Sebreñu atesora su Palacio de Sierramayor (siglo XVI) y El Carmen presume con la Casa del Fenoyal. Calabrez enseña con orgullo sus peculiares casas mimetizadas en la falda del monte. Sardéu tiene la Casa del Barréu, construída allá en el siglo XVI que fue cobijo de la Corporación municipal huida de la Villa durante la Guerra de la Independencia. En Moru se erige la románica Iglesia de San Salvador y en Junco se sitúa la Torre de Ruiz de Junco, un torreón defensivo como el de San Esteban de Leces. El pueblo de Abéu cuenta con el Palacio de Argüelles, montado piedra a piedra en este lugar después de haberlo trasladado del vecino concejo de Caravia. En Torre se sitúa el Palacio de Montoto, en el mismo lugar donde otrora existió una fortaleza medieval. Linares tiene el Palacio de Galmés y una de las más bonitas iglesias del concejo. Berbes cuenta con lo que allá por el siglo VII fue un hospital de peregrinos pobres y es conocido hoy como la casa del cura. Sardalla, el Palacio de la Piconera y el conjunto arquitectónico que lo completa son otras muestras de arte levantado en el siglo XIX.
Collera y la Iglesia de San Martín son otra visita obligada a la historia junto con la Casa Rectoral reformada a principios del siglo XVIII, la Casa del Colláu o la Capilla de Piles.

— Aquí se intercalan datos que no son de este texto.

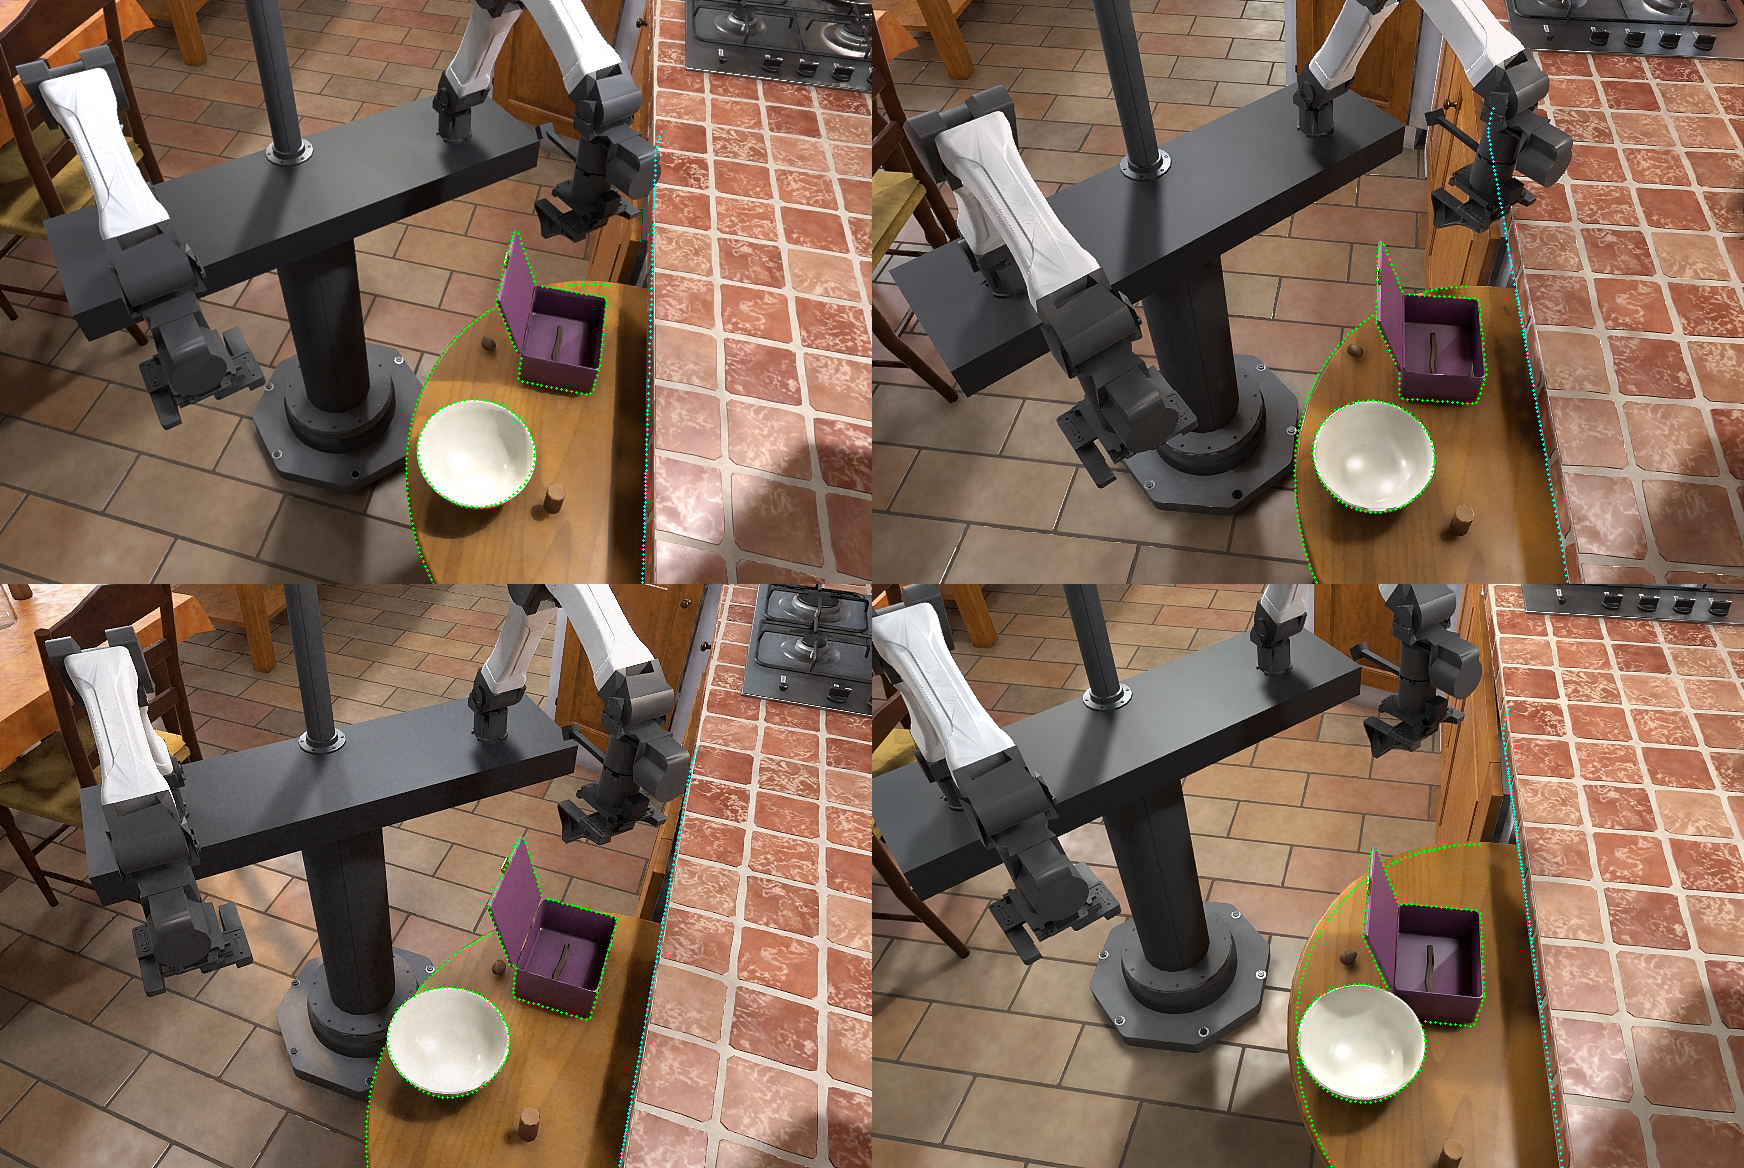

Meluerda tiene un protagonismo especial. No sólo por el renancentista Palacio del Retiro, la ermita de San Julián y la neoherreriana Capilla del Cementerio, ni tampoco por las antiquísimas casas que lo componen (Casa Manjón). Meluerda, junto a Leces, es el inicio del concejo de Ribadesella. Es el pueblo donde un tejo centenario continúa intacto, símbolo de coloquios y reuniones entre vecinos. Camangu cuenta con casonas majestuosas entre las que destaca la Casa del Tarabuxín, del siglo XVII. Cuerres, que es también límite geográfico con el vecino concejo de Llanes, muestra una sólida arquitectura rural que ve su máxima expresión en la Casa de Covián o la Iglesia de San Mamés.